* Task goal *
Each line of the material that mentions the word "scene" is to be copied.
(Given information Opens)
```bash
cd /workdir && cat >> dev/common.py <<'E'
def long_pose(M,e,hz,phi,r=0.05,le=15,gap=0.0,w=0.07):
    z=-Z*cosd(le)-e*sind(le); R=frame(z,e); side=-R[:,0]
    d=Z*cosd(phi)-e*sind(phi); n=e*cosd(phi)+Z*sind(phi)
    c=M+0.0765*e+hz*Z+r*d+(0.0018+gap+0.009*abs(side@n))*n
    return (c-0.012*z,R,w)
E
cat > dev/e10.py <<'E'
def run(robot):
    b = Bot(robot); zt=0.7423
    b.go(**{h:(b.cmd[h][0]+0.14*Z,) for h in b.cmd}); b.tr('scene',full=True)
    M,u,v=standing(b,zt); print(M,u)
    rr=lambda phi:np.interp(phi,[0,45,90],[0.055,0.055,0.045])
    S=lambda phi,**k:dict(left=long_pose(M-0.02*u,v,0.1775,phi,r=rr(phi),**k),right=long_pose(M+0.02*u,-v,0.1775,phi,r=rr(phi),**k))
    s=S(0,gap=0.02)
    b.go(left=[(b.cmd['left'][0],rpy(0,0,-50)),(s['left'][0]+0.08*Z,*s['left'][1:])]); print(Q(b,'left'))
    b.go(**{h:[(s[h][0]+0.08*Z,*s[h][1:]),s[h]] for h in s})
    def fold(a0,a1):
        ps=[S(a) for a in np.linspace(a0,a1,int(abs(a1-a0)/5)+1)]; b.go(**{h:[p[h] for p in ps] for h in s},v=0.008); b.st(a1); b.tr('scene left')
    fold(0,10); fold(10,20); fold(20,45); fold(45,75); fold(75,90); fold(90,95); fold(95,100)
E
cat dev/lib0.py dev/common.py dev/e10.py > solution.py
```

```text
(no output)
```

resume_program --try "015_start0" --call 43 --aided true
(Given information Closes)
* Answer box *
    b.go(**{h:(b.cmd[h][0]+0.14*Z,) for h in b.cmd}); b.tr('scene',full=True)
        ps=[S(a) for a in np.linspace(a0,a1,int(abs(a1-a0)/5)+1)]; b.go(**{h:[p[h] for p in ps] for h in s},v=0.008); b.st(a1); b.tr('scene left')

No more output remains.